Are prepared for the cost? It is very easy to spend £400 making a £100 bike. That may not matter to you.
This, many times over. I have just finished building a nice steel lightweight frame into a basic 5-speed road bike, and I dread to think how much it has cost me, compared to buying a complete s/h bike or even walking into a bike shop and buying a new one. And I was using the cheapest parts possible. To anyone other than me, it is worth buttons, of course. But I enjoyed the process and learned a lot on the way, so it's all good.

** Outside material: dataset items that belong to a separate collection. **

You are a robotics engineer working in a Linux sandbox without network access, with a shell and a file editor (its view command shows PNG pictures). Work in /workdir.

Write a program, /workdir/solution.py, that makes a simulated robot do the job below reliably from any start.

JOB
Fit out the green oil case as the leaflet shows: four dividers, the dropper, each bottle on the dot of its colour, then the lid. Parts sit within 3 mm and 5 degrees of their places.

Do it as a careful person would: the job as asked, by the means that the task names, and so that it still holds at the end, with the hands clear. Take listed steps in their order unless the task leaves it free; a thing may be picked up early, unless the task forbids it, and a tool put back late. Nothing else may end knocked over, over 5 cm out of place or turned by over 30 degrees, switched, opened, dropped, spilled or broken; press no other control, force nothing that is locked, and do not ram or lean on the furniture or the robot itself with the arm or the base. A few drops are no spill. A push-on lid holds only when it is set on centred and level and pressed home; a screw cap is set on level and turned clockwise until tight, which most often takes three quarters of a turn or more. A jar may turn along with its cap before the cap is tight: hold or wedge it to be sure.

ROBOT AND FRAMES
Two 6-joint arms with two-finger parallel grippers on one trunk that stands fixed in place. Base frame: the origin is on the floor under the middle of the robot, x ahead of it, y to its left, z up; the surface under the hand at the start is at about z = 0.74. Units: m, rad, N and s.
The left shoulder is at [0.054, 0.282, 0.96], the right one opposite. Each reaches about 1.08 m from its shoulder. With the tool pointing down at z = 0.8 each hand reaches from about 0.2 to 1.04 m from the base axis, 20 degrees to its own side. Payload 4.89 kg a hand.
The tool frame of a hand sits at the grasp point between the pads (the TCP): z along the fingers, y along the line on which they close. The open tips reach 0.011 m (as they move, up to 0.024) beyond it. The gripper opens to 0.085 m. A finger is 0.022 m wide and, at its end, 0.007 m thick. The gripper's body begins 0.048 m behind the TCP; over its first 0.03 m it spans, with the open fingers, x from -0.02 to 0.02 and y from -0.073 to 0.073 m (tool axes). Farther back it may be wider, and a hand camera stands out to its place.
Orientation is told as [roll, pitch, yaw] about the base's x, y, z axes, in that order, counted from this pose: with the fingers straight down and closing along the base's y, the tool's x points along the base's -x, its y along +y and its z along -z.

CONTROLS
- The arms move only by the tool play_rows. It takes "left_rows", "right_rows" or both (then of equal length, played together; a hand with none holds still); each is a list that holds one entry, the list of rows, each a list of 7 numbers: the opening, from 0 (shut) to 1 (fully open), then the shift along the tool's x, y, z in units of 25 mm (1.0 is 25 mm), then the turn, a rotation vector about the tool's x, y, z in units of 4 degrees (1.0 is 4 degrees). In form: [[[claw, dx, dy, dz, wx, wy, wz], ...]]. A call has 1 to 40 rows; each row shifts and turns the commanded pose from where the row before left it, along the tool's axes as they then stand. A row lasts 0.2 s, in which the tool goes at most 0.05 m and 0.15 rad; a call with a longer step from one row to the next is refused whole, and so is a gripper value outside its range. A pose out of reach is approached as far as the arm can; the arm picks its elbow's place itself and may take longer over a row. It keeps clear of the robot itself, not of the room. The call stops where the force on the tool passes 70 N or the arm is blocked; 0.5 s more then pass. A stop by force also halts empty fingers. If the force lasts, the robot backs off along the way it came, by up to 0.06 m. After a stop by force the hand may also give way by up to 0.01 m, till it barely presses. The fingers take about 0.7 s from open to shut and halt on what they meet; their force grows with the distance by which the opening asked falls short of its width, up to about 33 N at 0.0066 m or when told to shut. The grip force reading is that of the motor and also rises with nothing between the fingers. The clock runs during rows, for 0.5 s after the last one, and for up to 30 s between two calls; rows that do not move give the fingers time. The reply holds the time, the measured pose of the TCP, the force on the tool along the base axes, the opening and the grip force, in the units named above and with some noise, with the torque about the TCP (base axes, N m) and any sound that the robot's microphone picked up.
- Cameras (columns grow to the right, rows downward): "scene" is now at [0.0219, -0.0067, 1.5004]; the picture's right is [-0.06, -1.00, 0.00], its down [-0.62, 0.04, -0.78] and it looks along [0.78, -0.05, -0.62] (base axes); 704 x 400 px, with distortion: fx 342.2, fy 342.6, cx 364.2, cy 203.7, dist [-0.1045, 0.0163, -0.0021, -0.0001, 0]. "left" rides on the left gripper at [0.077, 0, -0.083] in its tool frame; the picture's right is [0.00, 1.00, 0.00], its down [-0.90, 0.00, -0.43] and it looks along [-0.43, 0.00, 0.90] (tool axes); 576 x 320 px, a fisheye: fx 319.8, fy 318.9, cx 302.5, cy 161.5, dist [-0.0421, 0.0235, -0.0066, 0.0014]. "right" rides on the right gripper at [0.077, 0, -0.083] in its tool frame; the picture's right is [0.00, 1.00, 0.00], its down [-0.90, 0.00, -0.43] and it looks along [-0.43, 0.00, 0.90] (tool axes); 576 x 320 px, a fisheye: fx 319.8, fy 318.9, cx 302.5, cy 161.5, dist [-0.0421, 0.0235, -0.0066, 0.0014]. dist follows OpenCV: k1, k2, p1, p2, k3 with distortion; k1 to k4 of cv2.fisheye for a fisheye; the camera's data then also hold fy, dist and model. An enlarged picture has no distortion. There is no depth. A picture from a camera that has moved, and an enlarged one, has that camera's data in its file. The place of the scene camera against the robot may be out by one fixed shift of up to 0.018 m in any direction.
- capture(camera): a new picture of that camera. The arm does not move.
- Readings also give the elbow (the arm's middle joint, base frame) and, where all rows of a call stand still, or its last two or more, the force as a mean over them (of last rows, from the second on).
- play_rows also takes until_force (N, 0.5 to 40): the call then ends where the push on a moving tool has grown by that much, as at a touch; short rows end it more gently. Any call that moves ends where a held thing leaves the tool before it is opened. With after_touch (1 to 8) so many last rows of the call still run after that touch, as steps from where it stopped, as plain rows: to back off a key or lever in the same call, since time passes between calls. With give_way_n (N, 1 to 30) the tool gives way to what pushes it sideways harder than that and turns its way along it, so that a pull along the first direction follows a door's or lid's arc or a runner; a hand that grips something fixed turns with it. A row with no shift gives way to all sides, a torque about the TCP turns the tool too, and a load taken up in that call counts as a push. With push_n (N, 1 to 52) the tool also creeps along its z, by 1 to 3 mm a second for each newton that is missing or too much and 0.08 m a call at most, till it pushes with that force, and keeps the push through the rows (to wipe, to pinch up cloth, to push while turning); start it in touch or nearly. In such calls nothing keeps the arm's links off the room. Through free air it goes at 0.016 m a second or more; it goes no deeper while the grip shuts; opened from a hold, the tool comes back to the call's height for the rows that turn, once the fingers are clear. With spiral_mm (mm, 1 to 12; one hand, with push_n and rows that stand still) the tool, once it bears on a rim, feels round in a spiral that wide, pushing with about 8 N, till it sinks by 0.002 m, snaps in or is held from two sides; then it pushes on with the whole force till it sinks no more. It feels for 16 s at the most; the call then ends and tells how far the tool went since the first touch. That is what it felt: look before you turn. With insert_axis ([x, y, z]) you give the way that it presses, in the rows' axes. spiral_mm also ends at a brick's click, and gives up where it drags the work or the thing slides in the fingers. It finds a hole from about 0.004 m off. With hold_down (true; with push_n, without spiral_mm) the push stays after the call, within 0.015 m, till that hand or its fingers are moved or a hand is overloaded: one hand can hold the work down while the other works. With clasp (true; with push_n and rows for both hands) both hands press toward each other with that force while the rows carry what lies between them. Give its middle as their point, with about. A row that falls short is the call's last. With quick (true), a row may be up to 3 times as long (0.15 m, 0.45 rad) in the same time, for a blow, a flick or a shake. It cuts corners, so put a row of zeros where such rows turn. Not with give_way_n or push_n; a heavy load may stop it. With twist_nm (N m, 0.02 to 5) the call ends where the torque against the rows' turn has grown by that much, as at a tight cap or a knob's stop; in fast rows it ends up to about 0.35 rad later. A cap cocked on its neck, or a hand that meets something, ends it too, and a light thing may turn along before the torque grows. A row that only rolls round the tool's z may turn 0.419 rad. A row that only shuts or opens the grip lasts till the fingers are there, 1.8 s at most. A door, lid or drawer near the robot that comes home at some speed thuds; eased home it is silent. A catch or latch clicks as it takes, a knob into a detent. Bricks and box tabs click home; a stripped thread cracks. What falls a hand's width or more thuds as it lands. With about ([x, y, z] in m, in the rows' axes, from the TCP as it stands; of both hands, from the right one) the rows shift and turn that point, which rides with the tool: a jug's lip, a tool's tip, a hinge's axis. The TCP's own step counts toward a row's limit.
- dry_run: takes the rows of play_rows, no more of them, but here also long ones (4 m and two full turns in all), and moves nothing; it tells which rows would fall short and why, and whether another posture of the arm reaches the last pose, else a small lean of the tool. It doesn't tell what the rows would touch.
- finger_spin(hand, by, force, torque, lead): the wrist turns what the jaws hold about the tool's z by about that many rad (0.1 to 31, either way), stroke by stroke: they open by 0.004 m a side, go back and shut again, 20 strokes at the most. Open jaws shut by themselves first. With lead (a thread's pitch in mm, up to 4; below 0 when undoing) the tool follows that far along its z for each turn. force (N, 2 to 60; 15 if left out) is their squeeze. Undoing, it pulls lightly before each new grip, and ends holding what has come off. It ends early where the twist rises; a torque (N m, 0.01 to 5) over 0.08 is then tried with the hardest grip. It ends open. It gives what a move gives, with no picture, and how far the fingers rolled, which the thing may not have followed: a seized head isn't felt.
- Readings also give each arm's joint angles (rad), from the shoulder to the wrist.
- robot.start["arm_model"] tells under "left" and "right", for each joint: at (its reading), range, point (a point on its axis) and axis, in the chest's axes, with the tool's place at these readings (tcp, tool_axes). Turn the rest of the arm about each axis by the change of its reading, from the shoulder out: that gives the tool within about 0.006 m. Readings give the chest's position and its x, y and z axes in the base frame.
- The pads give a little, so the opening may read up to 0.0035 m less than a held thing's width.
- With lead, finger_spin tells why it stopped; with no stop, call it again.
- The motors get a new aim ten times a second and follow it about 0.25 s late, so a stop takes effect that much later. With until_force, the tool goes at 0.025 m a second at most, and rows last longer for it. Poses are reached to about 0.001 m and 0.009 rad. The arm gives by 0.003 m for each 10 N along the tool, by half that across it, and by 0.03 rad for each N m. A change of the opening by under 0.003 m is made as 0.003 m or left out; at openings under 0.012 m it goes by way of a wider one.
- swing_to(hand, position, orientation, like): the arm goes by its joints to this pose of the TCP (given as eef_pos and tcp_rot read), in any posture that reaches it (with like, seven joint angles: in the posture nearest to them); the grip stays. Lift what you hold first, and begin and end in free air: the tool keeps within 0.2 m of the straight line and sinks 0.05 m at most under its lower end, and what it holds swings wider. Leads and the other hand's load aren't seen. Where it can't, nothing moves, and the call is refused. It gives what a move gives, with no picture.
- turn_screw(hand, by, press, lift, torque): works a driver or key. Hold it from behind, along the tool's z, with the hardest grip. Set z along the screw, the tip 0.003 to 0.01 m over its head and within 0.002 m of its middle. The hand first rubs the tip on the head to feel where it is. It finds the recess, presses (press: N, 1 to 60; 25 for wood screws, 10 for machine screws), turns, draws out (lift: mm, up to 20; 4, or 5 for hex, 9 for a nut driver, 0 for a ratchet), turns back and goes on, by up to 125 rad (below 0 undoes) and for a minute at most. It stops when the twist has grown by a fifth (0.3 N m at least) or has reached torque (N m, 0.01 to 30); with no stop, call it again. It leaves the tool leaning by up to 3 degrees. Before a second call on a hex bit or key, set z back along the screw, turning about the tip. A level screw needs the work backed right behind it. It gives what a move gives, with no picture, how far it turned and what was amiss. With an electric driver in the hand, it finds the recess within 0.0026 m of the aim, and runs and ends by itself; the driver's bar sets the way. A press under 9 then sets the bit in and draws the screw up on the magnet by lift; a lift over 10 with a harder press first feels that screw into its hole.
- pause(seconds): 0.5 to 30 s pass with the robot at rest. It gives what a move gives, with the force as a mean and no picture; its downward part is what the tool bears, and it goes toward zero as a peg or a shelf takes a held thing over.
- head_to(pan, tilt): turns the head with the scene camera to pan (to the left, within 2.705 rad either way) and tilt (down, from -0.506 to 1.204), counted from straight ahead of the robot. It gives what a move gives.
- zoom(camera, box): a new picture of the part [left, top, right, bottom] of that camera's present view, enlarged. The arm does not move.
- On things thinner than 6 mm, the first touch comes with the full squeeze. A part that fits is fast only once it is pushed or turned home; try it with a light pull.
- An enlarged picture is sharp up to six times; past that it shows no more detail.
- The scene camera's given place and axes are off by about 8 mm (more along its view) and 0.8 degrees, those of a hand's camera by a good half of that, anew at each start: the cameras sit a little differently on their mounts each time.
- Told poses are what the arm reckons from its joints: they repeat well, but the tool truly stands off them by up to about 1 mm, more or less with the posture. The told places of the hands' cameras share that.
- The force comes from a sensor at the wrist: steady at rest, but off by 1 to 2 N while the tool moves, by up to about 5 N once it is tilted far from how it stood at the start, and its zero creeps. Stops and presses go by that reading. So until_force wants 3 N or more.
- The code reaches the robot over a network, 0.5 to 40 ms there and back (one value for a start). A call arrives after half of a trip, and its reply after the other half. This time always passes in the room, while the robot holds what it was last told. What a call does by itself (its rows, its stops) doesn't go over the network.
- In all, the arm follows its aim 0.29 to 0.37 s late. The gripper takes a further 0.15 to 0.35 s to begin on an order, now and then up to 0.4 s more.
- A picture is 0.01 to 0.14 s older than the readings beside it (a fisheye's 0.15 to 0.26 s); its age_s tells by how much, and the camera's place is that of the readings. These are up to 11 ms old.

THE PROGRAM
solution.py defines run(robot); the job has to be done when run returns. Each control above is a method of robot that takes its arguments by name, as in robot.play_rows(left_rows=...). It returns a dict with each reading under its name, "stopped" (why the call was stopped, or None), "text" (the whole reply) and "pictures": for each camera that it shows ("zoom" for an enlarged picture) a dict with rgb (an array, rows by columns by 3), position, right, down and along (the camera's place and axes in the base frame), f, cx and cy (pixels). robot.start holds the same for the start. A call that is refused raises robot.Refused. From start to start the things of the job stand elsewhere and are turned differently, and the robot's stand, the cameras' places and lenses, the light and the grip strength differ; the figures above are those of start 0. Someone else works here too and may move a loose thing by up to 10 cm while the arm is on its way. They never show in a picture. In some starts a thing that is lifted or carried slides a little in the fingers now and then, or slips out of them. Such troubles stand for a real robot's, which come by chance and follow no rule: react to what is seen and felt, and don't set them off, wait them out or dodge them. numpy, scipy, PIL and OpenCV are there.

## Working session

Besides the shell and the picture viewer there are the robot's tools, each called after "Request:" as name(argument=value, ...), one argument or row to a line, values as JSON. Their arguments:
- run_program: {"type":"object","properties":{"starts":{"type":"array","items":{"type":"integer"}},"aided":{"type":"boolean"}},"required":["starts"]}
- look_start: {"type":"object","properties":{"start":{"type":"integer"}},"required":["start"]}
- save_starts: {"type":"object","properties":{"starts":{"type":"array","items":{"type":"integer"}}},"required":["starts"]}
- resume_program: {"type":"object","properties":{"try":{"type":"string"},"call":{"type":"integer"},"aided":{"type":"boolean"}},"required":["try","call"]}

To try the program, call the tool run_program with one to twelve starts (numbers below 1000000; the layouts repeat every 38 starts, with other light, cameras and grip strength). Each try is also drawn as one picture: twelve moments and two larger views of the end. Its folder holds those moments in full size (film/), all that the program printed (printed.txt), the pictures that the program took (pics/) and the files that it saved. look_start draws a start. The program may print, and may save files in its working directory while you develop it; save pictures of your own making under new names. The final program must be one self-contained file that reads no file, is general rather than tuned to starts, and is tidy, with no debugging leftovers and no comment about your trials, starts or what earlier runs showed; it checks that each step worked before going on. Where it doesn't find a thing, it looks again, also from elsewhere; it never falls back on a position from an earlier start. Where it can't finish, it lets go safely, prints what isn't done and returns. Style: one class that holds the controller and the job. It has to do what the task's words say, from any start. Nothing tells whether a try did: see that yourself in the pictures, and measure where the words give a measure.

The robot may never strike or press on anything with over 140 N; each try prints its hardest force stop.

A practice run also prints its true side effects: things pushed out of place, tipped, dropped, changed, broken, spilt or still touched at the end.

The other point is that it's actually harder than it looks. Like you, I have done a lot of maintenance and repair on bikes and thought I knew my way around, but I was always working on an existing setup that worked, usually as it came from the factory. BB length, rear wheel dish, rear axle length, derailleur capacity, chainline, all were worked out by someone else and built into a complete working bike. If you start with a frame, you have to work all this out for yourself, and it needs a fair bit of research. You could end up spending a lot of money in trial and error. I would recommend the Sheldon Brown website as a starting point, and there is a lot of expertise on this forum. My original plan was for a flip-flop fixie/singlespeed, but in the end I caved in and went for a simple geared setup. My frame has 130 mm OLD and it's near impossible to buy a wheel with a flip-flop hub in that size (I can't afford to have one custom built). I didn't want to cold set the frame (too nice and I wanted it to stay fairly original) and all the other options for getting a good chainline were bodges to some extent.
You can buy a flip-flop fixie/singlespeed on
eBay for under £200 brand new. It won't be great quality I would imagine, but if your urge for a fixie is just an itch, it might be worth trying that first. It will be cheaper than making your own, I guarantee it. I may well get myself on of these in the New Year as a present to myself, and get my fixie fix that way.
Also, as someone who grew up in Yorkshire, an Ellis-Briggs frame was the height of my adolescent fantasies. They are very, very good road and touring frames and rightly make a lot of money in good condition. The thought of anyone chopping one around to make something different makes me want to weep. You wouldn't buy a classic Jag with an idea of turning into an off-roader
Have a good think before committing yourself.